Finding nothing else to do, I started cleaning the accumulations out of my pockets. Other than soiled tissues, I found a “Be A Cashier In Six Weeks” mail order coupon, which in my former unemployed despair I had pulled from a subway advertisement. The bottom of my pocket was impaled with broken toothpicks and lined with pulverized after-dinner mints that I had taken from the Italian restaurant where Helmsley had treated me, pre-Angela. Finally I came across an unknown phone number scribbled on a loose piece of paper. This I threw into the garbage with everything else. But no sooner did I drop it than I remembered that it belonged to the career woman I had met during the hold-up. I push-dialed her number, but got a recording mandating use of the newly implemented 718 area code. I remembered that she said she lived in Brooklyn Heights, and I dialed the number again, properly. This time I got a mellow “hello.”

“Hi.” I tried to sound at ease. “I hope this isn’t a bad time to call.”

“Who is this please?”

“I’m the guy you took to the hospital the other day, after the hold-up.”

“The would-be poet.”

“How did you know?”

“How did I know what?”

“That I got a poem published.

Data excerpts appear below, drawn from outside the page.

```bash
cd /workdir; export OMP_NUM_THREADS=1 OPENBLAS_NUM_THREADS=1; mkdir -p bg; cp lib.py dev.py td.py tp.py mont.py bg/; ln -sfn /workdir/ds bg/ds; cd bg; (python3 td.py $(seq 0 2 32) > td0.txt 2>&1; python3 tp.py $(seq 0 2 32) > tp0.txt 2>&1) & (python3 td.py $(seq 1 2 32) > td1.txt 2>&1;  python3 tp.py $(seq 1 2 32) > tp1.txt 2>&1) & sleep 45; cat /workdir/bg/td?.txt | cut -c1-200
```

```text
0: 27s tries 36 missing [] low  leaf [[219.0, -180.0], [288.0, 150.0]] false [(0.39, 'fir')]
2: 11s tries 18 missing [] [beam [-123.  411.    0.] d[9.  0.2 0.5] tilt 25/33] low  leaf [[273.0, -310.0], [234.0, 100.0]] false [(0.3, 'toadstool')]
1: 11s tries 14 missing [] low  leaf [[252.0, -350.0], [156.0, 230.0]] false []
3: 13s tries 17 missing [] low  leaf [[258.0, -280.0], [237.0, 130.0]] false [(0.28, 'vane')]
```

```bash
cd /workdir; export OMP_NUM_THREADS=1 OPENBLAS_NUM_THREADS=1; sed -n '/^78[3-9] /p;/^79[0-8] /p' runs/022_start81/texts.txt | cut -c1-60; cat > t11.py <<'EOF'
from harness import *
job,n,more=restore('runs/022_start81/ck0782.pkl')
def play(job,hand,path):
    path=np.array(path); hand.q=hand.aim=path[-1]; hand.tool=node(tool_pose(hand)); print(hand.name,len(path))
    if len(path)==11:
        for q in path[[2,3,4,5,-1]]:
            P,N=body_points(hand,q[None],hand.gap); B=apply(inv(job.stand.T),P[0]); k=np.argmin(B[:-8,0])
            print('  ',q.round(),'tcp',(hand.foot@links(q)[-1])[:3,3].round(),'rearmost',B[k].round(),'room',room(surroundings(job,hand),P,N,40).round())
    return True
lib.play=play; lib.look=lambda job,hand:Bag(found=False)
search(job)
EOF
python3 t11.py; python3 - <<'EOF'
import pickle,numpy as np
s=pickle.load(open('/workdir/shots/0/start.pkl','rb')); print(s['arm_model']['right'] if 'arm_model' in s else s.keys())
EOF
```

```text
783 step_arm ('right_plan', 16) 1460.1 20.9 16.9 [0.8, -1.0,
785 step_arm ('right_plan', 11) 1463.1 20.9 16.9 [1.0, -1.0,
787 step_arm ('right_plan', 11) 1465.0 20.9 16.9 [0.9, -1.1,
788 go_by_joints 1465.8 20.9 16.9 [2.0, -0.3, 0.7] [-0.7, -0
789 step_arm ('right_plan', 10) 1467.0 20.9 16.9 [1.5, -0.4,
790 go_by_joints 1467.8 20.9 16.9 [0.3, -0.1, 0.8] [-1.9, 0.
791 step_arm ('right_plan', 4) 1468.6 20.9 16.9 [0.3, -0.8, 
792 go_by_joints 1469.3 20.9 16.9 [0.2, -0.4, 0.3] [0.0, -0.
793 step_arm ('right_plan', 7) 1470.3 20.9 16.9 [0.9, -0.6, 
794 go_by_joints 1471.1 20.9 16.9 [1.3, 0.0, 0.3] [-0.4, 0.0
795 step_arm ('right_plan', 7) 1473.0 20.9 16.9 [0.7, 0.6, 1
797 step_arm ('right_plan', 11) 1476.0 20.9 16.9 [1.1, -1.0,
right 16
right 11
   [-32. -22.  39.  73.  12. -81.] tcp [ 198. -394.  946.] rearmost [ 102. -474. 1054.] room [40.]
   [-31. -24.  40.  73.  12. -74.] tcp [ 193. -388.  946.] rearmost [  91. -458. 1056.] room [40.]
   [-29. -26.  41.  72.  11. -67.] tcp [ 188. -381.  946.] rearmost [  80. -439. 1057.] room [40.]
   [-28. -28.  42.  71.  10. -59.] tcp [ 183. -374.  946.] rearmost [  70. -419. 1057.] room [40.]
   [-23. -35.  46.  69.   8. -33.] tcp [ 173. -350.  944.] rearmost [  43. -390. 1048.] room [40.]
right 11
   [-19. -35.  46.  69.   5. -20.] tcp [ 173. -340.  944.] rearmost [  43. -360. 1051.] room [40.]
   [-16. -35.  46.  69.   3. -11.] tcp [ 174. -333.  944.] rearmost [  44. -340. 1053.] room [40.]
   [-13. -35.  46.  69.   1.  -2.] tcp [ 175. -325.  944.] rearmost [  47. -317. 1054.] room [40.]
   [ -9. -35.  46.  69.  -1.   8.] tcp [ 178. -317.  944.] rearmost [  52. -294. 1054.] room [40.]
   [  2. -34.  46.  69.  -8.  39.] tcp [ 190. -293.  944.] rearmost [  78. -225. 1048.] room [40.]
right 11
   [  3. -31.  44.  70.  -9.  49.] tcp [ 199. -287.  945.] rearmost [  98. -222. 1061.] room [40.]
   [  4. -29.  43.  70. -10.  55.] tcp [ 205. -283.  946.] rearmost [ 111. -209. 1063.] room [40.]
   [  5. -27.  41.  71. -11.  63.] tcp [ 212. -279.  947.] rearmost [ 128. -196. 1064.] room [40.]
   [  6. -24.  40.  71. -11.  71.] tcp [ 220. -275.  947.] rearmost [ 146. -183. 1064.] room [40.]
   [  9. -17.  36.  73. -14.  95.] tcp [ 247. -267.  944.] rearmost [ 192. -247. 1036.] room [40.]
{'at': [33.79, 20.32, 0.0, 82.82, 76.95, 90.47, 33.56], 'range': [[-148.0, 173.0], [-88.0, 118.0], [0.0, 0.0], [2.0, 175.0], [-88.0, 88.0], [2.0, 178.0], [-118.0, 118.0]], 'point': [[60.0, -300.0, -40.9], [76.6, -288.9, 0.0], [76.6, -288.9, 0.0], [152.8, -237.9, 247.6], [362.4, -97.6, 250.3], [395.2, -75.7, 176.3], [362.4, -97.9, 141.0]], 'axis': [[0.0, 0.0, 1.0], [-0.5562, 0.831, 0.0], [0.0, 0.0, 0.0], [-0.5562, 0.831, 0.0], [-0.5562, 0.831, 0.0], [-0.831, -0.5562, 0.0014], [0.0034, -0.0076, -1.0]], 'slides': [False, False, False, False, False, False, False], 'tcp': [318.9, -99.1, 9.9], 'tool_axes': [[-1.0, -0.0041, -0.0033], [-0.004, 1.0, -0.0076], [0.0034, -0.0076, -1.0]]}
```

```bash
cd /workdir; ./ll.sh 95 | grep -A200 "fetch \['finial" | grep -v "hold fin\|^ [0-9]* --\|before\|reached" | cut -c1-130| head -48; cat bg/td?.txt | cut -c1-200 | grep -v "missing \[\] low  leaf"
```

You didn’t see it in print, did you?”

“No,” she replied. “I mean, I don’t know. I only remember your mentioning Hart Crane. Where did you get a poem published?”

“In the
Harrington Quarterly,
the upcoming issue.”

“Congratulations, best of luck with…” A clicking sound interrupted. “Oh excuse me, I’ve got call waiting.”

She clicked her phone and talked to some other party for a while, giving me time to locate a target. I decided that I would ask her for lunch the next day.

“I’m sorry for keeping you,” she finally said, “but I’ve got a long distance call on the other line, and I’m going to be a while, so I’ve got to go.”

“One request. Can we go for lunch tomorrow?”

“Look, I’m about ten years your senior.”

“Maybe, but you’re a lot younger than your age and I’m a lot older than mine.”

“Ten years is ten years.”

“All it really means is that you’ll have more to say than me.”

She giggled and told me to give her a call in the mid-afternoon, and that ended the conversation. I toured around the theater a bit and returned to the little office. I tried watching TV again but soon lost reception again. Eventually I buzzed the projectionist booth and announced I was coming up. When I arrived, she swung open the door and asked what I wanted.

“Just checking to make sure everything’s okay.”

“Well I would have notified you otherwise, wouldn’t I?” she replied.

“Sorry for bothering you,” I said and turned to leave.

“Hold on there. There is one thing.” She led me into a back room. “Look at this.” She pointed out a large rusty pot filled with stagnant water.

“Why don’t you dump it?” I replied, not knowing what else she might have wanted.

“Because the roof’s leaking, stupid.”

“Okay I’ll make a report of it.” And again I turned to go.

“Hey stupid, how are you going to make a report on something you haven’t seen?”